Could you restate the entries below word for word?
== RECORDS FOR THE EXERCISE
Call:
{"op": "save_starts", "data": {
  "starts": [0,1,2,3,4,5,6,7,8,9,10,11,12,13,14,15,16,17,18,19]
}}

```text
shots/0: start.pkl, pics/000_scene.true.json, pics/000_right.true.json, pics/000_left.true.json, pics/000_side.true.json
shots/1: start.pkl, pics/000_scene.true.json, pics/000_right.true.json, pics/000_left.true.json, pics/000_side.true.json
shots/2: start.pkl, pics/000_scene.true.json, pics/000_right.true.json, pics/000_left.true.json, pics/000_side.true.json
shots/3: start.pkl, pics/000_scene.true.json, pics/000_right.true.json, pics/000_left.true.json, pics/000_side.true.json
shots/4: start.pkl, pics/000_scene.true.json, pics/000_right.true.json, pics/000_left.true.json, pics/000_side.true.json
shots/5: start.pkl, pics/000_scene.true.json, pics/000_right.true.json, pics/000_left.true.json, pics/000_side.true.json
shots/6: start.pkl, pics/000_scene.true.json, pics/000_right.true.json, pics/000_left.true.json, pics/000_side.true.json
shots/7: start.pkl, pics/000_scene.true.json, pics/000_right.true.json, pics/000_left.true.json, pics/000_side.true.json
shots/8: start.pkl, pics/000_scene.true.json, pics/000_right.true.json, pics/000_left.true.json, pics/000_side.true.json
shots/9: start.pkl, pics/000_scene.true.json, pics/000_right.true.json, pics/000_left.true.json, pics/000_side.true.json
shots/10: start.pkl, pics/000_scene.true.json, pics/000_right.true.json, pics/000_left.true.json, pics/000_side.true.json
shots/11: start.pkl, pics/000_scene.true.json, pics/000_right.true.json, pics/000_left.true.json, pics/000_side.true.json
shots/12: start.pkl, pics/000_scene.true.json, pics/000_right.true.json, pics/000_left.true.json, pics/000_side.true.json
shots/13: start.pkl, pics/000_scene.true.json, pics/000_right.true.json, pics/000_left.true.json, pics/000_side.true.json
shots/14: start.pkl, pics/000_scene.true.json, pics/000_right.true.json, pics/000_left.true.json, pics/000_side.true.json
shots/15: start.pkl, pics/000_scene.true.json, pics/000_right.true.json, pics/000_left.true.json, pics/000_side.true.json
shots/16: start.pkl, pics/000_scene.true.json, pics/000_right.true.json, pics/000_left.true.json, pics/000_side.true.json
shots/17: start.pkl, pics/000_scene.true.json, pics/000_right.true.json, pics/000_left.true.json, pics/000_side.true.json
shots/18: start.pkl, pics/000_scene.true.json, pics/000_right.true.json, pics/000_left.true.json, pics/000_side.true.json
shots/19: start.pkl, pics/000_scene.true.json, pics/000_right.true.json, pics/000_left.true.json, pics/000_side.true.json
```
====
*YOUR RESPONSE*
Call:
{"op": "save_starts", "data": {
  "starts": [0,1,2,3,4,5,6,7,8,9,10,11,12,13,14,15,16,17,18,19]
}}

```text
shots/0: start.pkl, pics/000_scene.true.json, pics/000_right.true.json, pics/000_left.true.json, pics/000_side.true.json
shots/1: start.pkl, pics/000_scene.true.json, pics/000_right.true.json, pics/000_left.true.json, pics/000_side.true.json
shots/2: start.pkl, pics/000_scene.true.json, pics/000_right.true.json, pics/000_left.true.json, pics/000_side.true.json
shots/3: start.pkl, pics/000_scene.true.json, pics/000_right.true.json, pics/000_left.true.json, pics/000_side.true.json
shots/4: start.pkl, pics/000_scene.true.json, pics/000_right.true.json, pics/000_left.true.json, pics/000_side.true.json
shots/5: start.pkl, pics/000_scene.true.json, pics/000_right.true.json, pics/000_left.true.json, pics/000_side.true.json
shots/6: start.pkl, pics/000_scene.true.json, pics/000_right.true.json, pics/000_left.true.json, pics/000_side.true.json
shots/7: start.pkl, pics/000_scene.true.json, pics/000_right.true.json, pics/000_left.true.json, pics/000_side.true.json
shots/8: start.pkl, pics/000_scene.true.json, pics/000_right.true.json, pics/000_left.true.json, pics/000_side.true.json
shots/9: start.pkl, pics/000_scene.true.json, pics/000_right.true.json, pics/000_left.true.json, pics/000_side.true.json
shots/10: start.pkl, pics/000_scene.true.json, pics/000_right.true.json, pics/000_left.true.json, pics/000_side.true.json
shots/11: start.pkl, pics/000_scene.true.json, pics/000_right.true.json, pics/000_left.true.json, pics/000_side.true.json
shots/12: start.pkl, pics/000_scene.true.json, pics/000_right.true.json, pics/000_left.true.json, pics/000_side.true.json
shots/13: start.pkl, pics/000_scene.true.json, pics/000_right.true.json, pics/000_left.true.json, pics/000_side.true.json
shots/14: start.pkl, pics/000_scene.true.json, pics/000_right.true.json, pics/000_left.true.json, pics/000_side.true.json
shots/15: start.pkl, pics/000_scene.true.json, pics/000_right.true.json, pics/000_left.true.json, pics/000_side.true.json
shots/16: start.pkl, pics/000_scene.true.json, pics/000_right.true.json, pics/000_left.true.json, pics/000_side.true.json
shots/17: start.pkl, pics/000_scene.true.json, pics/000_right.true.json, pics/000_left.true.json, pics/000_side.true.json
shots/18: start.pkl, pics/000_scene.true.json, pics/000_right.true.json, pics/000_left.true.json, pics/000_side.true.json
shots/19: start.pkl, pics/000_scene.true.json, pics/000_right.true.json, pics/000_left.true.json, pics/000_side.true.json
```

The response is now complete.